Initial reports on PKCα showed that inhibiting its activity blocked secretion of various proinflammatory cytokines in LPS-challenged Mφ and was associated with defects in phagocytosis (40). Consistent with these findings, we observed significant reduction in IL-6, IL-12p40, and TNF-α release in miR-142-3p–transfected cells. Interestingly, PKCα is also reported to regulate TLR signaling by interacting with TLRs. Unlike other conventional PKCs, however, PKCα can trigger both MyD-dependent (TLR2) and -independent (TLR3) signaling (41, 42). TLR2 signaling terminates with the activation of NF-κB and MAPK, whereas TLR3 activation leads to IFN regulatory factor 3–mediated IFN-β expression; thus, PKCα can affect both early and late innate responses. Our studies demonstrate that miR-142-3p expression is downregulated during myeloid cell differentiation, whereas its novel target PKCα level increases. The role of PKC isoforms in differentiation of monocyte-derived Mφ is well established. In line with earlier reports, we support the significance of PKCα in both Mφ and DC differentiation. Importantly, this functional miRNA–target interaction highlights the regulatory potential of miRNA in both differentiation and function of immune cells.

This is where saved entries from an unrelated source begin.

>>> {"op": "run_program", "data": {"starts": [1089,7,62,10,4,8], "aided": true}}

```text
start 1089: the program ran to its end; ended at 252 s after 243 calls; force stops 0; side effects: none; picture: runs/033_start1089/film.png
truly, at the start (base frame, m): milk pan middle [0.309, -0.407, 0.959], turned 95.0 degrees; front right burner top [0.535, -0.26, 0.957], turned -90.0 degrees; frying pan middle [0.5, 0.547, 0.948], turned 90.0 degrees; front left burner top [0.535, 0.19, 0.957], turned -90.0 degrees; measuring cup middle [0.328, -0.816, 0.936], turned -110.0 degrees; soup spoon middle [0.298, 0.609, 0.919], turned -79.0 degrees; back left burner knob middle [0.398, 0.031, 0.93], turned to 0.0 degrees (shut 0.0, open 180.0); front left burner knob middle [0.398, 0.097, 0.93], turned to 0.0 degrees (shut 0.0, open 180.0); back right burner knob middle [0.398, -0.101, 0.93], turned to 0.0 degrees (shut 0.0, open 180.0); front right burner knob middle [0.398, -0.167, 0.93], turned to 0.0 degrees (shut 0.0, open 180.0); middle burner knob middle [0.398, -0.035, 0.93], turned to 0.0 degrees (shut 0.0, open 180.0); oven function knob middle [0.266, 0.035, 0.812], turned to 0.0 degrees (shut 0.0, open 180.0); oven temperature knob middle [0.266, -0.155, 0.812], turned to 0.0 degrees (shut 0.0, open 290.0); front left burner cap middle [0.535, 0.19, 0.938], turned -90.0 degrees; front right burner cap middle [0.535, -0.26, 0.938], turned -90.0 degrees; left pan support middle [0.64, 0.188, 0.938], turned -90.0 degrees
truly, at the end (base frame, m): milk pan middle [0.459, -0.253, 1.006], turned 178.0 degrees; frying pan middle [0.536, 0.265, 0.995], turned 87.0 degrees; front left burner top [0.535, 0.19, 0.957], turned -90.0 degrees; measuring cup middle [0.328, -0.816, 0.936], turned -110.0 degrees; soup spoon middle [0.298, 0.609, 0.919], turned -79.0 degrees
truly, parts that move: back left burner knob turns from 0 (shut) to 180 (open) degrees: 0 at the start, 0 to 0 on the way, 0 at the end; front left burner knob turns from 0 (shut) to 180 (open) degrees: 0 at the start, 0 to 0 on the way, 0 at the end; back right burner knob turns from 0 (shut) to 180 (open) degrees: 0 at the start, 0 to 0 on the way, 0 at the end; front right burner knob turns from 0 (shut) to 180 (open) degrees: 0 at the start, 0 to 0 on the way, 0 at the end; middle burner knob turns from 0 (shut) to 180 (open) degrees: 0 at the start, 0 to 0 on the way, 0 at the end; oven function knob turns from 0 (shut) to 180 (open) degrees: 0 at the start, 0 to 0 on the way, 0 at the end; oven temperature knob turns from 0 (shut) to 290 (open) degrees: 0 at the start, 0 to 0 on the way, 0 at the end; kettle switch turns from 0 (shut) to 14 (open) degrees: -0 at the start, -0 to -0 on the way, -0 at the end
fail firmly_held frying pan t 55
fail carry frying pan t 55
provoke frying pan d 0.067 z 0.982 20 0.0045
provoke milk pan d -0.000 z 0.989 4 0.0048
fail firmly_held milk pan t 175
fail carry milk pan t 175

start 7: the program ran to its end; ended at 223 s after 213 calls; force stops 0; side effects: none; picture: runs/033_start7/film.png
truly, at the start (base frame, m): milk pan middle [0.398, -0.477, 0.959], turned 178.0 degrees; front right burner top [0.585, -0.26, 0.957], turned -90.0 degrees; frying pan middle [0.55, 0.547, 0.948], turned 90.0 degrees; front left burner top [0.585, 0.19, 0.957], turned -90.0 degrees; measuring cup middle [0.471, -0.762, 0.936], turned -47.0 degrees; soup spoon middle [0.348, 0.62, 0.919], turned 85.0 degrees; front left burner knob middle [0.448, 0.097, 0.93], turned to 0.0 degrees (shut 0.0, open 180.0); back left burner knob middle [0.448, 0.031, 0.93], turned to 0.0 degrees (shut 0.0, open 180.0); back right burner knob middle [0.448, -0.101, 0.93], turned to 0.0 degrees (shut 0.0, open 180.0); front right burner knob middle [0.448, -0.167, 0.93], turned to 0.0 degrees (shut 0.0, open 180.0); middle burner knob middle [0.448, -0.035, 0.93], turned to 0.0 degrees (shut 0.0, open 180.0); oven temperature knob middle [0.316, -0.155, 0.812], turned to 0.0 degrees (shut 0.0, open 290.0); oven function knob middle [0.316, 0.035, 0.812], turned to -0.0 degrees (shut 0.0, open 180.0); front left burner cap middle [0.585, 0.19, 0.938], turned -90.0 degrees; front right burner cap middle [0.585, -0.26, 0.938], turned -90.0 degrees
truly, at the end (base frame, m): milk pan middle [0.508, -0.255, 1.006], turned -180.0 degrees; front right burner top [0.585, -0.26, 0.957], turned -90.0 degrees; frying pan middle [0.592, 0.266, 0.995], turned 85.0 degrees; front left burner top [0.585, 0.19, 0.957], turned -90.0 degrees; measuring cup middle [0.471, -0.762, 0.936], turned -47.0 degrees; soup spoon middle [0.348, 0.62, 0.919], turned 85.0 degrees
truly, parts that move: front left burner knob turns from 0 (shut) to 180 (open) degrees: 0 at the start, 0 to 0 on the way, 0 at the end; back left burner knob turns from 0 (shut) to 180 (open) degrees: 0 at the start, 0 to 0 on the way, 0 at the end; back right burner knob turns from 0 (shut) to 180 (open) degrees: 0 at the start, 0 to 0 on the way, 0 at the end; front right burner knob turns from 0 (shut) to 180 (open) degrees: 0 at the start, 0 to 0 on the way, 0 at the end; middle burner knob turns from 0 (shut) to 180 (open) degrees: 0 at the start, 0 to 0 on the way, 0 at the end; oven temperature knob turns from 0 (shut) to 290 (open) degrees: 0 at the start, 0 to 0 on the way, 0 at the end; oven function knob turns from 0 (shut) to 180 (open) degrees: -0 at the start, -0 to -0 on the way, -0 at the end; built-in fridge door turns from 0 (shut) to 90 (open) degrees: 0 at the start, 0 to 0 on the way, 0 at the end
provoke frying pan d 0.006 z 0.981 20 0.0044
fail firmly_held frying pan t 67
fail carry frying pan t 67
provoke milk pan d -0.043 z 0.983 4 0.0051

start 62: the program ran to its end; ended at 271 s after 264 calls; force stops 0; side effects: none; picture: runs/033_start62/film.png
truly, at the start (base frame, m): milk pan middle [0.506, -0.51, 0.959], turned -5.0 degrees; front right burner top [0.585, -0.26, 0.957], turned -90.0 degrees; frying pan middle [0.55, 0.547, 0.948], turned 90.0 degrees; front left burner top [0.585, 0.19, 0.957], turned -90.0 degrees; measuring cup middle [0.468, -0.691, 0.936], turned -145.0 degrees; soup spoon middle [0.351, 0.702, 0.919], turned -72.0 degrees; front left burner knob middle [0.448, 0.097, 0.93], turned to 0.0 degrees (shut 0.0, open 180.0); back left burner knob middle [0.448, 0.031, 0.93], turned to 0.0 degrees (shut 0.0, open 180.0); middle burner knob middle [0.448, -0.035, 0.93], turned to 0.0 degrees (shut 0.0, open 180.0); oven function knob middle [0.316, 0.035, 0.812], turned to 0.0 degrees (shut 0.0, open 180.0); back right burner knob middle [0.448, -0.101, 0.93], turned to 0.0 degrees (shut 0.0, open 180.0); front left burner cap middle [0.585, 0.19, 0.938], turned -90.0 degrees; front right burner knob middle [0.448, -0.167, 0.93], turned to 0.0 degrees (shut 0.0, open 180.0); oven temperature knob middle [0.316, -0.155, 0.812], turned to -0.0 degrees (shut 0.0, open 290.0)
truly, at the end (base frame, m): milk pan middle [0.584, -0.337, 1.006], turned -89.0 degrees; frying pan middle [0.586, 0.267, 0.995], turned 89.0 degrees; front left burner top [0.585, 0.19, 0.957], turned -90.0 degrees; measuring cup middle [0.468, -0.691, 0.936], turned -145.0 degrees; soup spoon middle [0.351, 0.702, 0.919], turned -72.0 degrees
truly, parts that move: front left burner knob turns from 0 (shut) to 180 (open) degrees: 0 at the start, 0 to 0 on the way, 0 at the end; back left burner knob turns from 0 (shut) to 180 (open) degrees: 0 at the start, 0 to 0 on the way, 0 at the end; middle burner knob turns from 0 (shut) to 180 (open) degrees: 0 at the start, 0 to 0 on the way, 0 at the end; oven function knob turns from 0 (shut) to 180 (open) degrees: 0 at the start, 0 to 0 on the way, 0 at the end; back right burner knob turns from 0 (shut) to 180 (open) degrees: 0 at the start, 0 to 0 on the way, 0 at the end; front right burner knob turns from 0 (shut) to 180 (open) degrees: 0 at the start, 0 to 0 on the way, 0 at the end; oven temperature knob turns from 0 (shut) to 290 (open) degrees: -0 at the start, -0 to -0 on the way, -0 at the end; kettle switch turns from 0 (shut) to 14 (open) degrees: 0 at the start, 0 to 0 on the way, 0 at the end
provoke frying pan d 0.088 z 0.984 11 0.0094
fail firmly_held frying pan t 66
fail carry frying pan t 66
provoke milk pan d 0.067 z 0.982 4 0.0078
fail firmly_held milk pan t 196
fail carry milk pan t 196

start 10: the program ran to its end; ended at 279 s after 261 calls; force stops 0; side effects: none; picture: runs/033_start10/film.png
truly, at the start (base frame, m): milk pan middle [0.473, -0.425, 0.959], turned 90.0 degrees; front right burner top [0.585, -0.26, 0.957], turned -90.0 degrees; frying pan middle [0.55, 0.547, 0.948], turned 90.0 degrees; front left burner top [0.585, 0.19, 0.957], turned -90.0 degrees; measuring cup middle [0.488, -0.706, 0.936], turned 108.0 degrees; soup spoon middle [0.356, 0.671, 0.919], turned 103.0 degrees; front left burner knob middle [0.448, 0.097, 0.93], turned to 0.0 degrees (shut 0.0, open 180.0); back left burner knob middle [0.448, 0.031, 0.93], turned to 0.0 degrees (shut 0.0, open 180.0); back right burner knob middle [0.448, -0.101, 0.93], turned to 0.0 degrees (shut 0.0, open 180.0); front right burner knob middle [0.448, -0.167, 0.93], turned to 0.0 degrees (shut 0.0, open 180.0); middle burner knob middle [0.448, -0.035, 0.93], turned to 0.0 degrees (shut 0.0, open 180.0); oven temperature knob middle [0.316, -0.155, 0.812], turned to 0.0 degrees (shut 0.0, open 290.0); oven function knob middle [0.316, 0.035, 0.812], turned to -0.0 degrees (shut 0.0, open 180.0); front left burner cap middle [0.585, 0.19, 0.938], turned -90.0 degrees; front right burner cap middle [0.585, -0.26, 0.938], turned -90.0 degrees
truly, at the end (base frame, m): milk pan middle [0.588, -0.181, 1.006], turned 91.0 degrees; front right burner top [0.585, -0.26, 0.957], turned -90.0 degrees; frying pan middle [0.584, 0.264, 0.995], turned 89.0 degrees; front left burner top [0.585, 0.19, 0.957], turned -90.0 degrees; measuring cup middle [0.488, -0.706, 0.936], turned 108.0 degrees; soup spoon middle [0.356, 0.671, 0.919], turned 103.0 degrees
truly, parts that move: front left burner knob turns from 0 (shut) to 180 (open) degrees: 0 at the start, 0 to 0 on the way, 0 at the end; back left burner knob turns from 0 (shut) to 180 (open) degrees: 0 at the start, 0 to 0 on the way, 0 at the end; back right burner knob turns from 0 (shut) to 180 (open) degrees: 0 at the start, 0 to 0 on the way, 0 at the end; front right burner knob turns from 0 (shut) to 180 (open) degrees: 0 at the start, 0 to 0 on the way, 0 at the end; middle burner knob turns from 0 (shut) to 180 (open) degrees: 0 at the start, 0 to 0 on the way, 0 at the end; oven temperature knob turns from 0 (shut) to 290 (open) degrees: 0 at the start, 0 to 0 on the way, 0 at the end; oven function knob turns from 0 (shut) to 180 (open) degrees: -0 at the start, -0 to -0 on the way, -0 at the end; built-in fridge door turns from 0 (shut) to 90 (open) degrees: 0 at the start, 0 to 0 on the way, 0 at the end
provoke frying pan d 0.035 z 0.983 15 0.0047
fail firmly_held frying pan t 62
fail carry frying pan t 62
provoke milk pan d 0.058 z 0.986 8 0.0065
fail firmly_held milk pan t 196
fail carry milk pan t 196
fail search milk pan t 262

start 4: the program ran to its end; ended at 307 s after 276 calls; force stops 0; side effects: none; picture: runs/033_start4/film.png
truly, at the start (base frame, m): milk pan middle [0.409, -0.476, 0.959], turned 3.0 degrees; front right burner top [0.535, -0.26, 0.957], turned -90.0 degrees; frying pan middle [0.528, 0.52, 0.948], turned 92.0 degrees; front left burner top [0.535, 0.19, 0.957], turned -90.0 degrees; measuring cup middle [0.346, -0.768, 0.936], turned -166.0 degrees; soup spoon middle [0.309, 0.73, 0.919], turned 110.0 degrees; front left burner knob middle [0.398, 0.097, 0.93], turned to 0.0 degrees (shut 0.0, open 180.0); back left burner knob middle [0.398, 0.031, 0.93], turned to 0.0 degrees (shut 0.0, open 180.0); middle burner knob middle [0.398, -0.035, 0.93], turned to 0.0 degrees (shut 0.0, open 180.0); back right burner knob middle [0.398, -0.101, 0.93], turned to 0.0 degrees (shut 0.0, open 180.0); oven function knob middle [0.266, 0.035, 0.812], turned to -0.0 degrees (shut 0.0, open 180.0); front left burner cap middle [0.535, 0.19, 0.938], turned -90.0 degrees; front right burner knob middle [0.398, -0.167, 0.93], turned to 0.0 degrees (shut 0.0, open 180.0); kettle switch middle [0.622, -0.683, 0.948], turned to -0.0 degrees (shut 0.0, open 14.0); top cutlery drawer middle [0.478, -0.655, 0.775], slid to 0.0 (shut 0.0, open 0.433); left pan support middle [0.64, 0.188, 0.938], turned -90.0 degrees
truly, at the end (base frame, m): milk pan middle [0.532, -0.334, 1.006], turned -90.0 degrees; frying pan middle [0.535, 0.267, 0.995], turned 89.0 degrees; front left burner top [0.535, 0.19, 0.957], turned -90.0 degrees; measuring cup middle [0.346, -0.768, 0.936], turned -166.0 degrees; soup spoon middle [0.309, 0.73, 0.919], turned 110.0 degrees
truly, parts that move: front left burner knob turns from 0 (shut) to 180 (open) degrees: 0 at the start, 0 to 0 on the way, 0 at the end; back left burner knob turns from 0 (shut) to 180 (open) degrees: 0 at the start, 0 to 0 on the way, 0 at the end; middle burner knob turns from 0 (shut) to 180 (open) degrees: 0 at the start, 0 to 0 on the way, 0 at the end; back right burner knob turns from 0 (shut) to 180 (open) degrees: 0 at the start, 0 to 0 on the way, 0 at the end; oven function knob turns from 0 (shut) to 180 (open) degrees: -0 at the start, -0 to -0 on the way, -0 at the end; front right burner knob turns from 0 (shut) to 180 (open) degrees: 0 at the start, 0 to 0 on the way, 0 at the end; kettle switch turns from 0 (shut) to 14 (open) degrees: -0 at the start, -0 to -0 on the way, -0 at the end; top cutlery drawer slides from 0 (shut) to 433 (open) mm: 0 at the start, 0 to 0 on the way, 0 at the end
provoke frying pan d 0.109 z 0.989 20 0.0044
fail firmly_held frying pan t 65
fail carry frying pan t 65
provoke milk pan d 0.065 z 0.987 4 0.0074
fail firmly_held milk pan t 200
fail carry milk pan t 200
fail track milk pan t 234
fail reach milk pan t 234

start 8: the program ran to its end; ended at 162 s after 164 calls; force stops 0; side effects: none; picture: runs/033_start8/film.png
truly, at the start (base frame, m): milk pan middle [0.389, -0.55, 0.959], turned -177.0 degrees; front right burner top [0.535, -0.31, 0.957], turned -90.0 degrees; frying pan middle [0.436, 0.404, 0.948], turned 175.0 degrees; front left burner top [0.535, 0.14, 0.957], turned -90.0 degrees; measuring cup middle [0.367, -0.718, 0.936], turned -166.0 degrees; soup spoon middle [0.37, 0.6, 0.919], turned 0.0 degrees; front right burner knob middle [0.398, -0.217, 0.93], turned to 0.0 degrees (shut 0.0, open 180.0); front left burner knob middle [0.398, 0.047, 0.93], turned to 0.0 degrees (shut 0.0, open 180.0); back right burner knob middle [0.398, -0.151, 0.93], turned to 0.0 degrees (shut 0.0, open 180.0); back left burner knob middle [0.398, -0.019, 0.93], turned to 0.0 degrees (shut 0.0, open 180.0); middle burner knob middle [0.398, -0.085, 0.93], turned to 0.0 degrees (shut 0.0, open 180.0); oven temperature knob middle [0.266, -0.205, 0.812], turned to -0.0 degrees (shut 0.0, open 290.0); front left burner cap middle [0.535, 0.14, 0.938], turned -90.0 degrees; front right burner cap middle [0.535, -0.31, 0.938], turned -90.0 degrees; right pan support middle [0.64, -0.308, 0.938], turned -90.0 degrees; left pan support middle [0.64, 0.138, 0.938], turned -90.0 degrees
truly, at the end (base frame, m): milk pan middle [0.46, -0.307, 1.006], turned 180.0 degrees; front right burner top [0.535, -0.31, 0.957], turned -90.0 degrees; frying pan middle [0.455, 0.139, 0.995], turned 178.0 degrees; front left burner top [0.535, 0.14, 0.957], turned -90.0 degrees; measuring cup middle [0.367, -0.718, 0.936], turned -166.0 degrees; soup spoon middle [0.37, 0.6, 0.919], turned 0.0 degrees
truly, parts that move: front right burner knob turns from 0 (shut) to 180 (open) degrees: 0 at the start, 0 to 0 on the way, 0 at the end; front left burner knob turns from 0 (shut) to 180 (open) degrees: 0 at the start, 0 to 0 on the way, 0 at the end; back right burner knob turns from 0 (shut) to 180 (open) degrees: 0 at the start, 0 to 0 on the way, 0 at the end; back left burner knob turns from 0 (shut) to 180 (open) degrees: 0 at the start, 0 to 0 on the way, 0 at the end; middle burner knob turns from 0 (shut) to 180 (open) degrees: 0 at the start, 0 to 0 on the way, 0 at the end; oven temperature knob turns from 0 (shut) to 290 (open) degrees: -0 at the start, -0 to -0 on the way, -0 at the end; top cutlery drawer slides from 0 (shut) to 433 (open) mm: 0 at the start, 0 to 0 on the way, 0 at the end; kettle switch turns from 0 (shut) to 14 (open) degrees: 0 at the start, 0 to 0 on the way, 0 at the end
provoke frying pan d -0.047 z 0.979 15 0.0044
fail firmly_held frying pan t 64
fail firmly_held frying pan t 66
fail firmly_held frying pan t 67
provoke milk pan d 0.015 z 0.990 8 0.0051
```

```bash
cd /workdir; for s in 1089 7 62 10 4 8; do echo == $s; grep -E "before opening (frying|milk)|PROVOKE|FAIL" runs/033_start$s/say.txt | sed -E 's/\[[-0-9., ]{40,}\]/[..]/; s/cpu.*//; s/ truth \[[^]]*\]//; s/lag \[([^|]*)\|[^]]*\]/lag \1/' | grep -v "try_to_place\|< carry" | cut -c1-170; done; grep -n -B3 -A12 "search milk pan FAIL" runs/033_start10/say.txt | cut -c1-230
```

In conclusion, we present miRNAs that significantly inhibit phagocytosis and the production of inflammatory mediators in myeloid inflammatory cells, including monocytes, M1/M2 Mφ, and DC. These miRNAs target pathways associated with phagocytosis, cytokine production, and inflammation and the productive pairing of the innate to the adaptive immune system. This study opens new avenues to explore novel roles of miRNAs identified in this study in diseases with impaired phagocytosis and related inflammatory disorders.

Portions of this work were carried out in the Confocal Microscopy Facility via the Research Resources Center at the University of Illinois at Chicago.

The authors have no financial conflicts of interest.